Quand bien même il est peut-être considéré comme le film le plus accessible, dans le sens hollywoodien du terme, de son auteur, Elephant Man n'en demeure pas moins une oeuvre purement lynchienne.
La beauté plastique et le soin apporté à la reconstitution de l'Angleterre victorienne, laquelle doit beaucoup à la photo en noir et blanc du vétéran Freddie Francis, l'attirance pour les marginaux et en corollaire cet hommage évident au Freaks de Tod Browning, sans oublier certains plans oniriques portent ainsi l'incontestable griffe de David Lynch. Le réalisateur, dont il ne s'agit que du deuxième film après Eraserhead, fait déjà montre d'une maîtrise technique impressionnante. Mais, s'inspirant de l'histoire véritable de John Merrick, le film tire avant  tout sa force de son portrait extrêmement pessimiste et sans fard d'une société qui instrumentalise la difformité du personnage, que ce soit Bytes, le montreur de foire, ou le docteur Treves qui l'offre en spectacle non plus aux badauds mais à d'autres médecins tout d'abord puis à la bonne société londonienne qu'attire une morbide et malsaine curiosité.  Passant de la cruauté aux larmes, Elephant Man repose également sur une interprétation très juste, anglaise oblige, de John Hurt à Anthony Hopkins, qui prouve qu'il n'est jamais aussi bon que dans la retenue, de John Gielgud à Wendy Hiller.



Michael Cimino | La porte du paradis (1980)

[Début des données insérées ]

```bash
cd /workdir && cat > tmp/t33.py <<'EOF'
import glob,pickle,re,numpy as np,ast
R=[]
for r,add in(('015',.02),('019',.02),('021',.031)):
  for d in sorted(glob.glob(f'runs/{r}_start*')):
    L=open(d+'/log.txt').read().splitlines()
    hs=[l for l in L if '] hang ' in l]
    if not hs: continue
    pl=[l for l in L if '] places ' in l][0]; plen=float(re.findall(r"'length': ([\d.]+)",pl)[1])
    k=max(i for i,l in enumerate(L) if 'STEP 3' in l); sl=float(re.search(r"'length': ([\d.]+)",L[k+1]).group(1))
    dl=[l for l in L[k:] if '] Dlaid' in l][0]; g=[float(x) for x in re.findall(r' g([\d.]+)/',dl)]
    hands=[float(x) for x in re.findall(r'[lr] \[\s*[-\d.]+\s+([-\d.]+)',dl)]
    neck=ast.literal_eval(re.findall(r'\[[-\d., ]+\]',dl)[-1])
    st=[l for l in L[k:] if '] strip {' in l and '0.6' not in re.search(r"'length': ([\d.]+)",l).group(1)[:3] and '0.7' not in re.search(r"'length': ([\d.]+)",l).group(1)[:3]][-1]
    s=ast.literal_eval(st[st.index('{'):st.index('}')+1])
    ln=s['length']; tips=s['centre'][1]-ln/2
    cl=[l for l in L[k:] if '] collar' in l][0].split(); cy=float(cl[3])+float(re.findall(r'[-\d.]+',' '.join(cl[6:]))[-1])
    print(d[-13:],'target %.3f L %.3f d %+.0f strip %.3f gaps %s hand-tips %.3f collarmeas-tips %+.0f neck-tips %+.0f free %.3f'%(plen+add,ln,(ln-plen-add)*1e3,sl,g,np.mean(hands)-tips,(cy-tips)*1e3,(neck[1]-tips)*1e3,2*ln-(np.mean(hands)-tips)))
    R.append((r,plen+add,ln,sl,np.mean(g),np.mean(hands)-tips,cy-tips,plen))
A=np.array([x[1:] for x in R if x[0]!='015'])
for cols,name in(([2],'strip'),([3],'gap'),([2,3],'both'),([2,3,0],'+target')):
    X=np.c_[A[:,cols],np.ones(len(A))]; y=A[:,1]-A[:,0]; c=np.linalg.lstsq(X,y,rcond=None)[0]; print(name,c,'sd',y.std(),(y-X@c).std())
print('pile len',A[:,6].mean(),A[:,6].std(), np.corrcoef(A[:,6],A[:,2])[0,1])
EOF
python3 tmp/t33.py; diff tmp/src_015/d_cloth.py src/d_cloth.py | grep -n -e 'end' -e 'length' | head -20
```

En quelques mots :  Loin d'être le chef-d'oeuvre présenté par certains, qui parfois ne l'ont même pas vu, La porte du paradis demeure avant tout un grand film malade, à la fois vaste fresque hollywoodienne et film d'auteur, pouvant être virtuose et baroque d'un côté, sentimental et creux de l'autre. Si son affiche est un clin d'oeil évident à Autant en emporte le vent, ce troisième long-métrage de Cimino en est bien entendu l'antithèse, western crépusculaire qui ne se contente pas de démythifier l'Ouest comme il est alors de bon ton de le faire mais brosse une image sans concession de la conquête de l'Ouest où il n'est plus question de l'homme blanc contre les Indiens mais des riches contre les pauvres, des Anglais contre des pauvres hères venus d'Europe de l'Est. C'est l'âme du peuple américain qui attaqué par ce film, d'où son échec, le public refusant le reflet que le cinéaste lui tendait. Pourtant, aujourd'hui, l'actualité lui confère un écho glaçant. Et pour une fois, la version longue, celle qui se rapproche le plus de l'ambition d'origine, se justifie tant la version courte sortie en salle en 1981, possède un goût d'inachevé, attaquée dans son ampleur par des coups de ciseaux imposés...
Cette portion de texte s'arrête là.